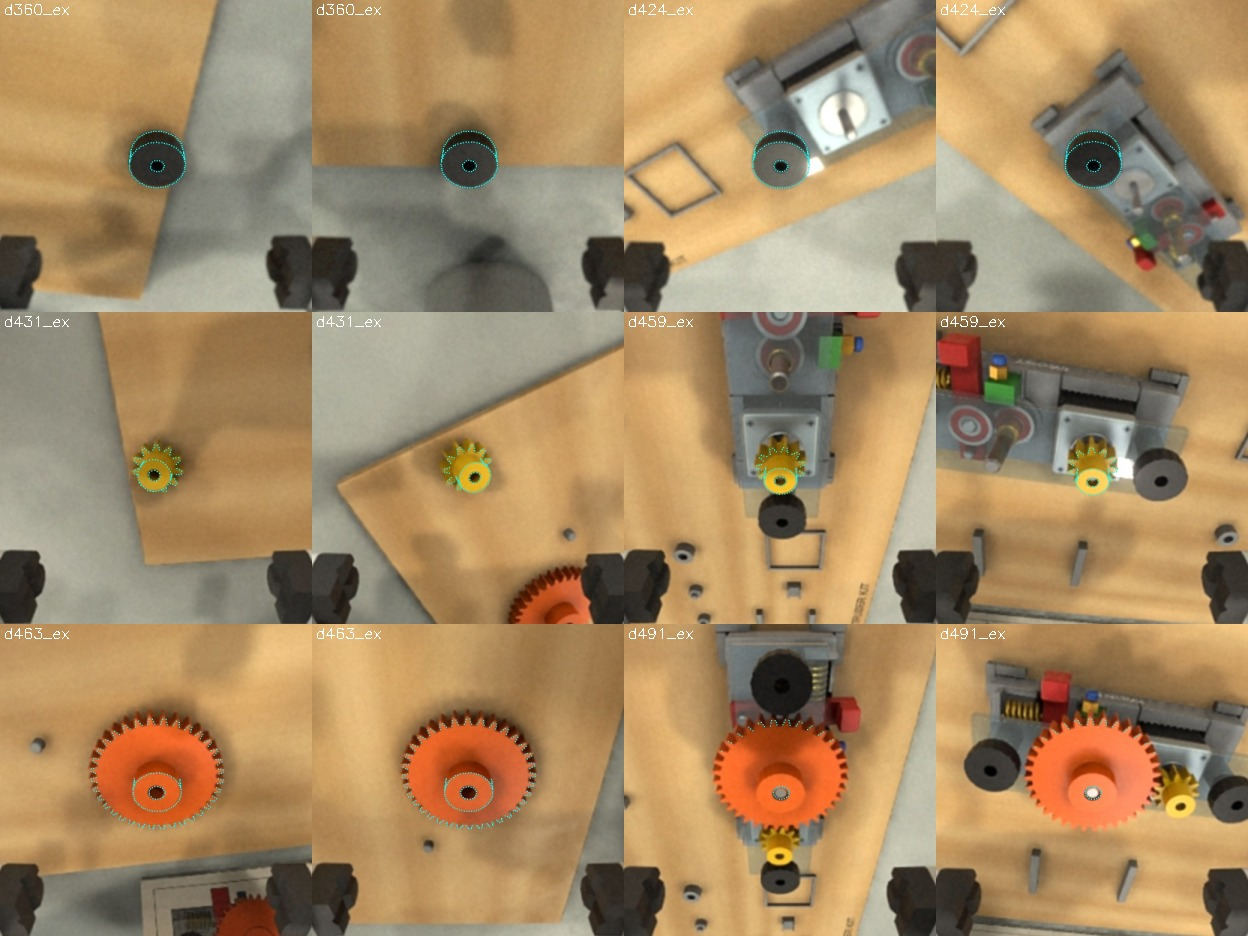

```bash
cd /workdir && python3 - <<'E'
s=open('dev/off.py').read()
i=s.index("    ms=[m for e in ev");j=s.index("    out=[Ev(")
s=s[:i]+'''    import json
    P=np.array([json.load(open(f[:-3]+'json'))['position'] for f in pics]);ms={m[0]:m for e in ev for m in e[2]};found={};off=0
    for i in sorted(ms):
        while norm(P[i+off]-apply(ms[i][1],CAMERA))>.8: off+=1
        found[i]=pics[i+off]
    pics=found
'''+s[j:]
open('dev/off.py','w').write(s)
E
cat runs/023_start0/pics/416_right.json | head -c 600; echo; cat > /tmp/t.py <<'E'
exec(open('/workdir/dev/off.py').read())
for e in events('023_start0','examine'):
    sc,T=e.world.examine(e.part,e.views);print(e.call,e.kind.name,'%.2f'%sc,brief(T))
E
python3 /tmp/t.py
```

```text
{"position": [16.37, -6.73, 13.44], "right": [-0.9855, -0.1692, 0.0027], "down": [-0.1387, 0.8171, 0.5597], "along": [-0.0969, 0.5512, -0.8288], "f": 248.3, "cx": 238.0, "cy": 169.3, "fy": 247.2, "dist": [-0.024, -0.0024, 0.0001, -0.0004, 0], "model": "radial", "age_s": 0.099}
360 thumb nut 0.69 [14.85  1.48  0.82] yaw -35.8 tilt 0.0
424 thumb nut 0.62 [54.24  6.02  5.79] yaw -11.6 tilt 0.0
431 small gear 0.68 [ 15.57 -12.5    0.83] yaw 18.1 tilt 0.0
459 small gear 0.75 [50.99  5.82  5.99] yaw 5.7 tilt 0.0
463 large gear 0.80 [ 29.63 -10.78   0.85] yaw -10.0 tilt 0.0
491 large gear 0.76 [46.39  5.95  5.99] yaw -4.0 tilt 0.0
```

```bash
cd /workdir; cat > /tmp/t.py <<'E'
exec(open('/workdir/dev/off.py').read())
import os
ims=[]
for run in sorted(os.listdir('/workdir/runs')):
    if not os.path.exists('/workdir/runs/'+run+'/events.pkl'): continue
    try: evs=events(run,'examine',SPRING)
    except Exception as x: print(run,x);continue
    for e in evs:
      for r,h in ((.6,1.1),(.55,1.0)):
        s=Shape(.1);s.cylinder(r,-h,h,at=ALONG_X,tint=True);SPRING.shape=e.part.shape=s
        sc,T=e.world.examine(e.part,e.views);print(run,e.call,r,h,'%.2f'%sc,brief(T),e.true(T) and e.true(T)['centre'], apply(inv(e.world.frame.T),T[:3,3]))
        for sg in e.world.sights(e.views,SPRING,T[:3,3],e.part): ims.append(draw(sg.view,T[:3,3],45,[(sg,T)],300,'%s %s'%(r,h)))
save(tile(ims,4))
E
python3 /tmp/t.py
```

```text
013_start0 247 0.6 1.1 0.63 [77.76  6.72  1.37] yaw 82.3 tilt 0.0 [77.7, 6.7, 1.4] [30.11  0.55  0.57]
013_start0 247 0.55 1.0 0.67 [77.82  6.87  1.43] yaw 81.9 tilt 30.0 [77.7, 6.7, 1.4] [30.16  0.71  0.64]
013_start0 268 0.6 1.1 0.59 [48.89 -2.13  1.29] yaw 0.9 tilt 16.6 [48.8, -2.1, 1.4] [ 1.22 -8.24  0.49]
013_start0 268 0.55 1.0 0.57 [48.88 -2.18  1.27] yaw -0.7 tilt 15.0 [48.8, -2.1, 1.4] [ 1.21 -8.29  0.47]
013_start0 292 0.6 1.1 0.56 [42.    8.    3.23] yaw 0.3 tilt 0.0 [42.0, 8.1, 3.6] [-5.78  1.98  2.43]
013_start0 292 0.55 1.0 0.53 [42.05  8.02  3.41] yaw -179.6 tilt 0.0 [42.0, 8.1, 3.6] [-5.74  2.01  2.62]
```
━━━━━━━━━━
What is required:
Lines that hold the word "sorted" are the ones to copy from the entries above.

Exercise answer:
    for i in sorted(ms):
for run in sorted(os.listdir('/workdir/runs')):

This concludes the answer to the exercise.